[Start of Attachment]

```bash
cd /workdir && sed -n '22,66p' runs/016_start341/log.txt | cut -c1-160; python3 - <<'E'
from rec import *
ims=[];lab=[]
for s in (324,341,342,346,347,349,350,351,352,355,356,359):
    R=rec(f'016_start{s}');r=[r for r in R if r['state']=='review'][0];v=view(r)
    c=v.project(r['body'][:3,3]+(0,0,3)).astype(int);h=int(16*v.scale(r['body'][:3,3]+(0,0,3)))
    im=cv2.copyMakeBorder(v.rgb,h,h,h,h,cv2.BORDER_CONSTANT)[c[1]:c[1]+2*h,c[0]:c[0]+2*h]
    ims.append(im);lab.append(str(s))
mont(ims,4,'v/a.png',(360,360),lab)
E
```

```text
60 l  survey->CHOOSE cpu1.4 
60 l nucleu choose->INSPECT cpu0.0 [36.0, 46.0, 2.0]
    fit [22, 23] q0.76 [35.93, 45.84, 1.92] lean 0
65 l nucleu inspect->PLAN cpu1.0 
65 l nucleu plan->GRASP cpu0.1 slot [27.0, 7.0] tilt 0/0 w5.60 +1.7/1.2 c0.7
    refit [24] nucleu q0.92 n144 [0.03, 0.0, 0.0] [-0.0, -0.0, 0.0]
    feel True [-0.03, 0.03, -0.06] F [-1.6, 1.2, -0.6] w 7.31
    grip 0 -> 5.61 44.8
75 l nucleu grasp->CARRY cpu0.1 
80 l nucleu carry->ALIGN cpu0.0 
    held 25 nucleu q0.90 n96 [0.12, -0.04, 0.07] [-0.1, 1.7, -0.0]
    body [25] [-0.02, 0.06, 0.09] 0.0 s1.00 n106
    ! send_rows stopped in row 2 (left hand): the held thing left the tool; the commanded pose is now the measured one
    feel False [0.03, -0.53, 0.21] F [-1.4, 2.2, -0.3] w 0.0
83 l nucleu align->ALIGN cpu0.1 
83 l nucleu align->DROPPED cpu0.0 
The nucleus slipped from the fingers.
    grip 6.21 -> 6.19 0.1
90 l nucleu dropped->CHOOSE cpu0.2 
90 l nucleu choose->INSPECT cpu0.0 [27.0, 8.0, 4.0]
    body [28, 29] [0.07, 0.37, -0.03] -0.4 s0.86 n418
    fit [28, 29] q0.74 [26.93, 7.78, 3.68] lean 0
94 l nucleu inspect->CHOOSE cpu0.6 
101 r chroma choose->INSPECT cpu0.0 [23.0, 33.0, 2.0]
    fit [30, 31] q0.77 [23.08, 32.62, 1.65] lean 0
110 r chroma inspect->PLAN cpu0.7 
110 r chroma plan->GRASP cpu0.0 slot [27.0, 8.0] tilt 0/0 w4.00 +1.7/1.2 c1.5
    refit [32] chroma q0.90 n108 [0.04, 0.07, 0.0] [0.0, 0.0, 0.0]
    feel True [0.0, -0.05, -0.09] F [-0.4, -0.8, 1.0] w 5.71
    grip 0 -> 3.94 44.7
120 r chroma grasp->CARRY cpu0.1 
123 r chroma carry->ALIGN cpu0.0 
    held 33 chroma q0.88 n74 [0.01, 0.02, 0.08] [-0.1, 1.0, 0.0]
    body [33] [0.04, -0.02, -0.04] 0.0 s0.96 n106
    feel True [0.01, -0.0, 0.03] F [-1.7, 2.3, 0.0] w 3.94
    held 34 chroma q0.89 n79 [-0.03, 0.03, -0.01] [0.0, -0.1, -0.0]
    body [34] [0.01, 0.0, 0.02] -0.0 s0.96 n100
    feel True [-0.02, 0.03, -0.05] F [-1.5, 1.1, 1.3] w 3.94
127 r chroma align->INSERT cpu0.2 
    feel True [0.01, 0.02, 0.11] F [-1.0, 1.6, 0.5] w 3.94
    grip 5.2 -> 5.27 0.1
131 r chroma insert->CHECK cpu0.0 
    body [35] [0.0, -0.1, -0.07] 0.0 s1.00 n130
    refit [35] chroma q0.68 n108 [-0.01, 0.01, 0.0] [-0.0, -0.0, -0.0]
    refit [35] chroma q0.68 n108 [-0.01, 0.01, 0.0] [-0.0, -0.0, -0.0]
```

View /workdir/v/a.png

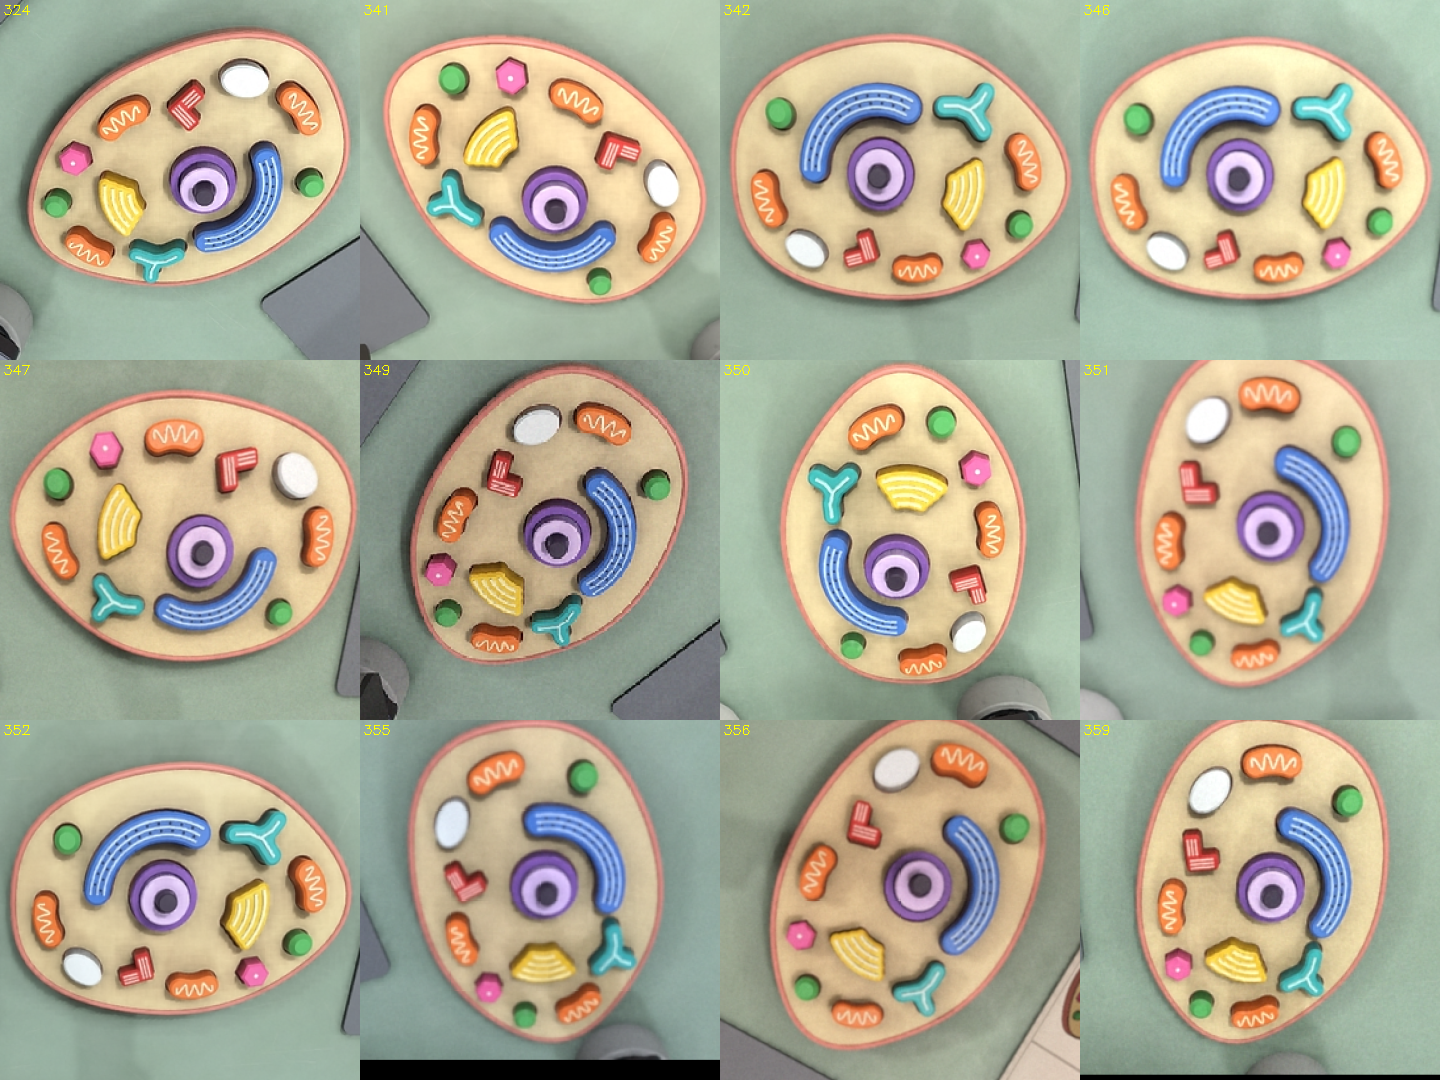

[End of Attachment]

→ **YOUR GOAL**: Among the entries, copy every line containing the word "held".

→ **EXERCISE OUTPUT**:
    held 25 nucleu q0.90 n96 [0.12, -0.04, 0.07] [-0.1, 1.7, -0.0]
    ! send_rows stopped in row 2 (left hand): the held thing left the tool; the commanded pose is now the measured one
    held 33 chroma q0.88 n74 [0.01, 0.02, 0.08] [-0.1, 1.0, 0.0]
    held 34 chroma q0.89 n79 [-0.03, 0.03, -0.01] [0.0, -0.1, -0.0]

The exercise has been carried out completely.